Layering in Margaret's life history, however, adds depth, and makes this feel as much like a generational novel in the literature and fiction category as it does something to be slotted on the romance shelves. Relationships and the nature of love are still at the forefront of Margaret's story, but the 150-year history of her family adds several opportunities to explore the nuances of human interaction that otherwise wouldn't be accessible in a tale about a singular couple. After all, if you're deep-diving on just two people, they only have so many experiences from which the author can craft an examination of love and the ways that we form relationships. With Margaret's family history, we get to see a plethora of characters, connections, and family dynamics, with couplings that span everything from passionate, world-stopping love to marriages arranged for political and financial reasons.
There's also a protective subtext to the way in which Margaret's shares her family history that doesn't go unnoticed. Both Alice and Hayden can sense that while Margaret isn't outright lying to them (although she may be), she's at a minimum obfuscating or omitting some key bits of truth. Even Margaret admits as much: "There's an old saying about stories, and how there are always three versions of them: yours, mine, and the truth."

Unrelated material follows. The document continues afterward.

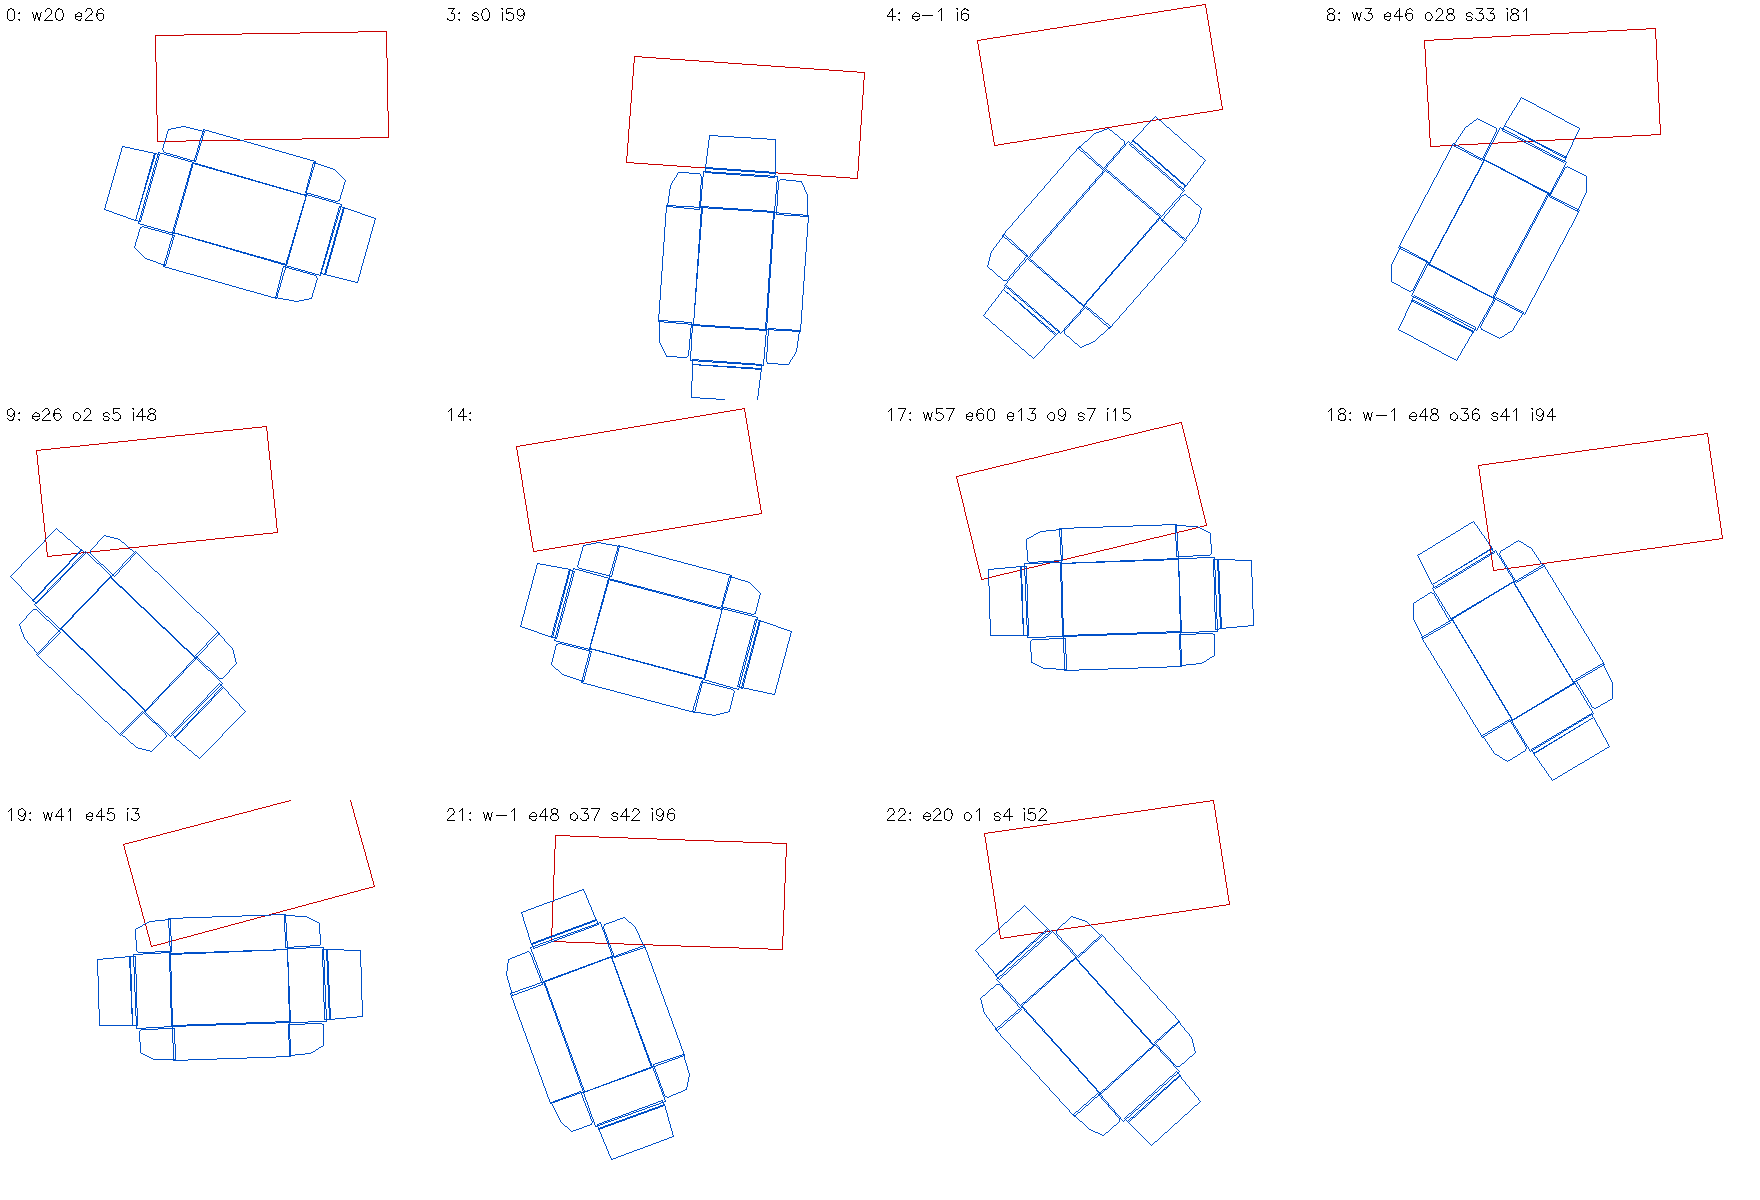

I've really come to appreciate the risks Henry has taken with her writing in recent years. I'm sure it would be easier for her to churn out simple, tropey, pure romance novels year after year, and her adoring fans would continue to gobble them up (myself included). But she has continuously pushed the envelope with the last few books she's released, and she's continued to become a better writer as a result. She stretched beyond romance in Happy Place to explore the nature and importance of lifelong friendships, and she continued her evolution in Funny Story to dig deeper into the impact family history can have on a person's ability to form relationships. She goes even deeper down that path in Great Big Beautiful Life. Alice and Hayden both have complicated relationships with their families—something they actually bond over—and both suffer from feelings of not being good enough for their parents, especially as compared to their over-achieving siblings. But with Margaret sharing not just her life story, but the history of the Ives family going back four generations, Henry explores an even more complicated family situation, one whose imperfections are exacerbated by fame and wealth and a prominent place in the public eye.
All of the familiar smile-inducing elements of an Emily Henry novel are present: the witty banter, the lovable characters, and the passionate proclamations of world-stopping love that will make even the biggest cynic swoon. But once again Henry drifts into sadder and more serious subjects, just as she did in Happy Place and Funny Story. For audiobook fans—always my choice for an Emily Henry novel—the inimitable Julia Whelan once again narrates in perhaps her best performance yet. This is Henry's most complex novel to-date, by a fairly wide margin, and the added layers that the enigmatic Margaret and her life story provide take it up a notch. I appreciated the ambition of the novel, and the execution lived up to challenge of writing something that was quite a bit bigger and more nuanced than her previous novels. It checked all the boxes that I wanted from this one, plus some. It's another winner from Henry.